B. Syari’ah dzahir dan batin
wahyu dibagi kedalam tiga bentuk makna yang terkandung didalamnya yaitu :
• Teks yang maknanya dapat difahami dengan tiga metode yang berbeda (metode retorik, dialektik dan demonstratif)
• Teks yang maknanya hanya dapat diketahui dengan metode demonstrasi. Makna yang terkandung dalam teks ini terdiri dari:
a) makna dzahir, yaitu teks yang mengandung simbol-simbol (amtsal) yang dibuat untuk menerangkan idea-idea yang dimaksud.
b) makna batin, yaitu teks yang mengandungi idea-idea itu sendiri dan hanya dapat difahami oleh yang disebut ahli al-burhan.
• Teks yang bersifat ambiguos antara dzahir dan batin. Klassifikasi teks wahyu ini juga merujuk kepada kemungkinan untuk dapat difahami dengan akal.
Maka itu ia memahami istilah “ta’wil” sebagai penafsiran dan penjelasan ucapan, ia tetap menekankan pada kesesuaiannya dengan makna dzahir dari lafadz ucapan itu.

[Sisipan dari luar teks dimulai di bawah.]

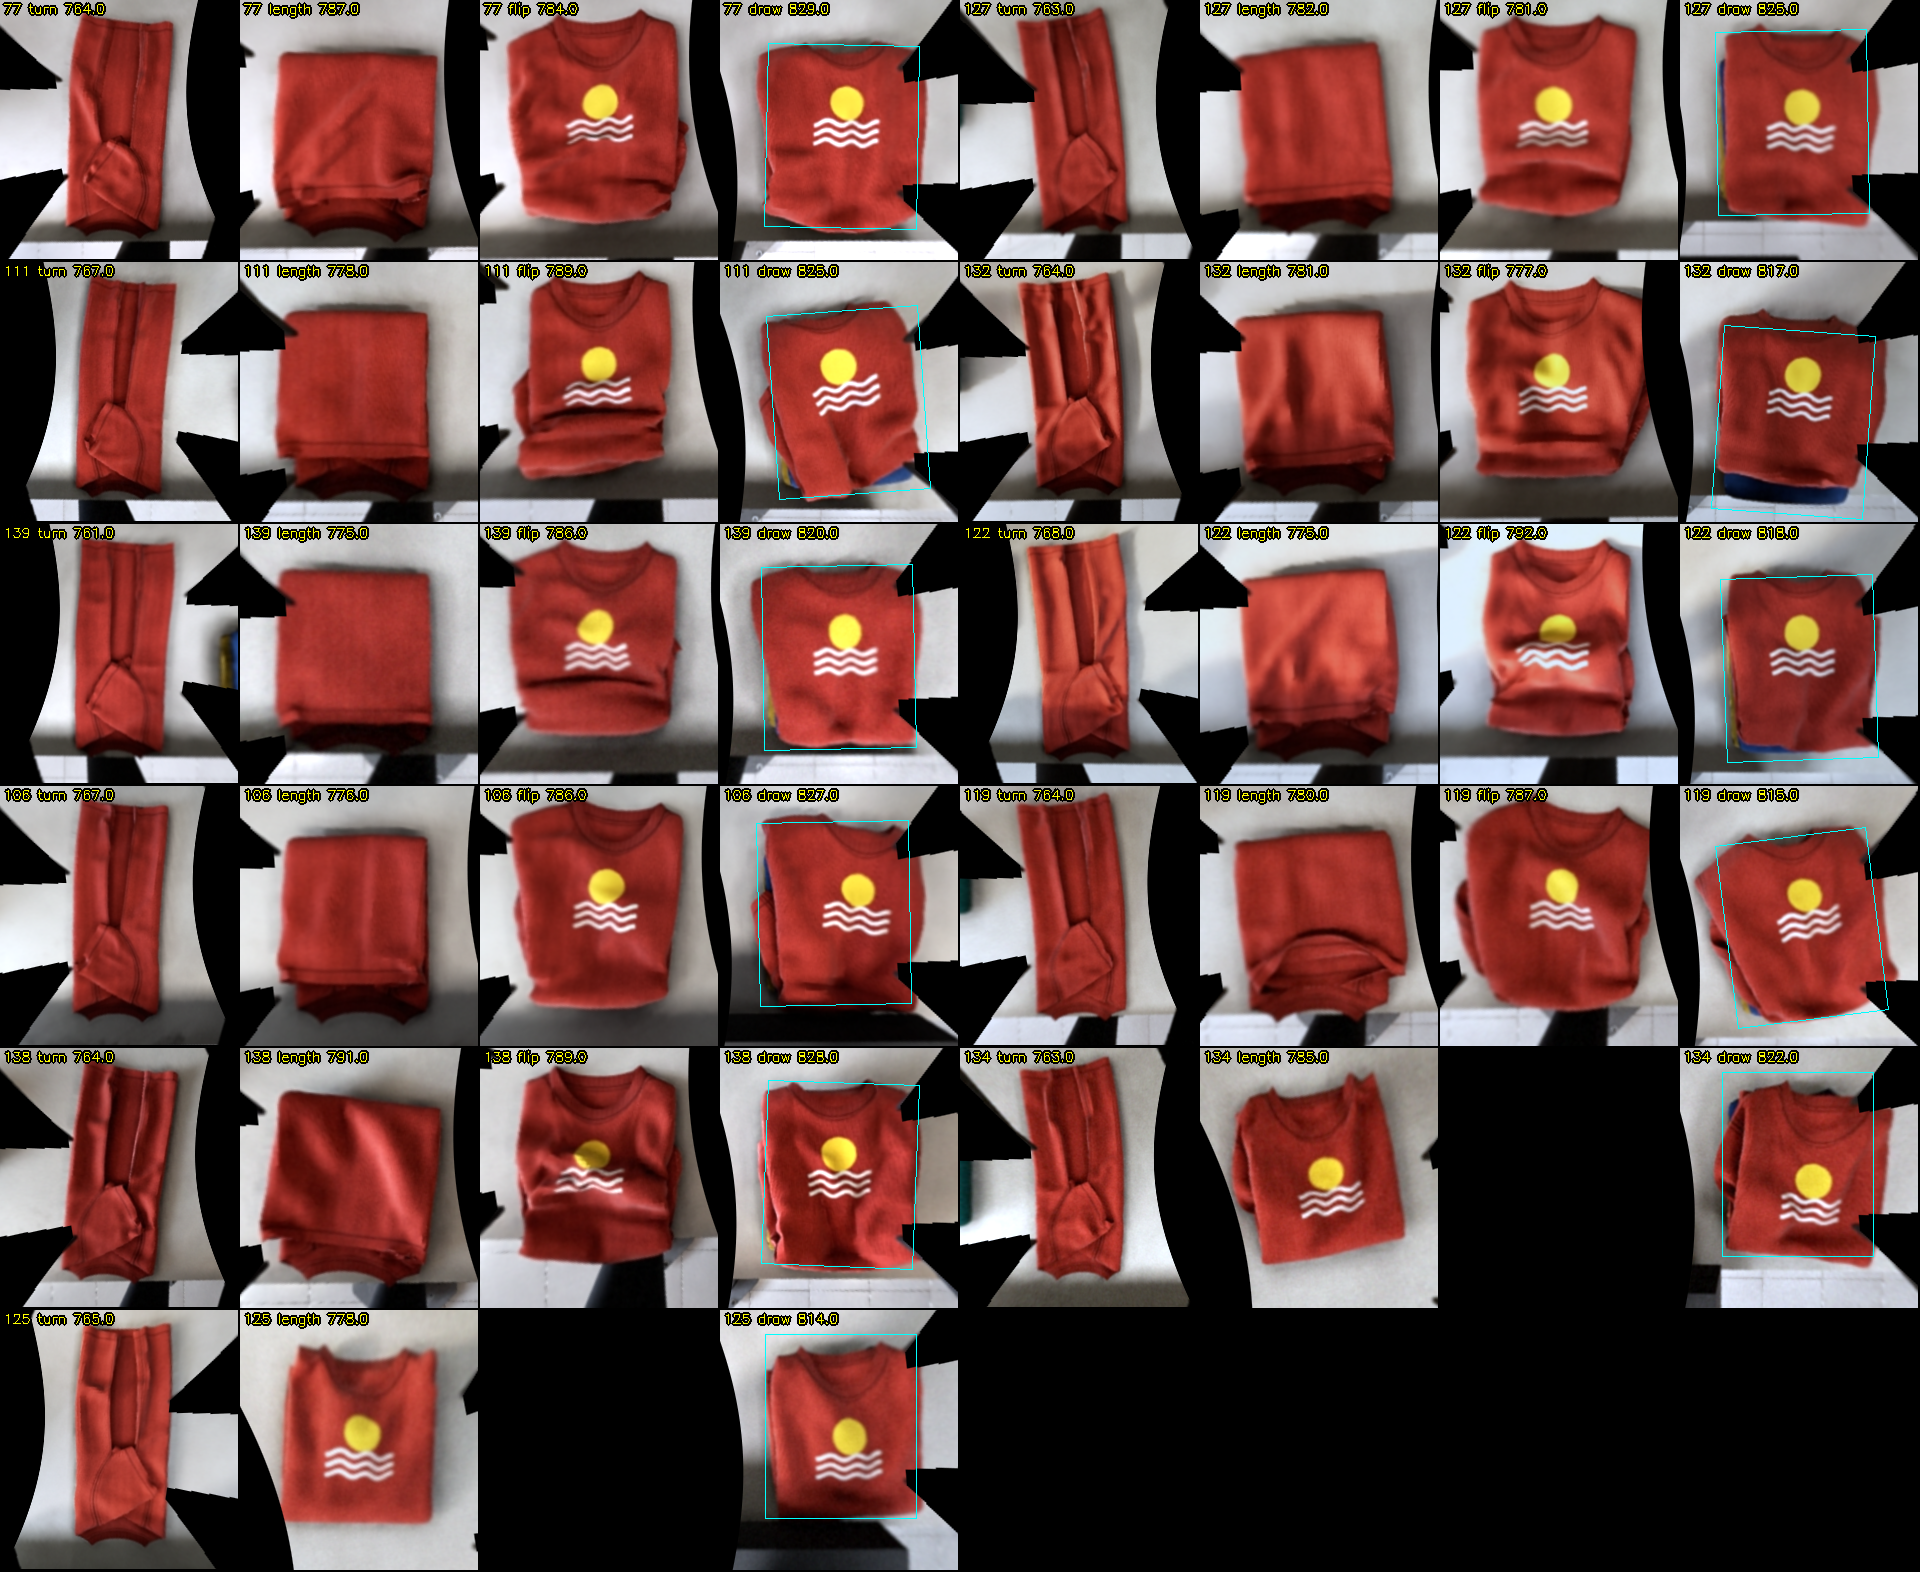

Dalam pandangannya perkataan dzahir yang dapat difahami dari lafadz bermacam-macam bentuknya, ada yang menurut konteksnya dan ada pula yang difahami sesuai dengan ikatan-ikatan yang ada didalamnya.
Untuk itu, Ibnu Rusyd menetapkan tiga syarat, agar ta’wil itu dapat diterima:
1) menjaga agar lafadz itu sesuai dengan makna yang terdapat dalam Bahasa Arab dan maksud al-syari’ serta tidak memahami dengan makna lain.
2) menjaga agar maknanya sesuai dengan yang dimaksudkan oleh pembicara dalam konteks lafaznya.
3) memperhatikan “mustawa al-ma’rifi” (tingkatan nalar dan pengetahuan) kepada siapa “ta’wil” itu dihadapkan.
Oleh itu kita tidak boleh menta’wilkan lafadz-lafadz al-Qur’an dengan sesuka hati tanpa mengkaji maksud yang sesungguhnya sesuai dengan konteks masing-masing lafadz.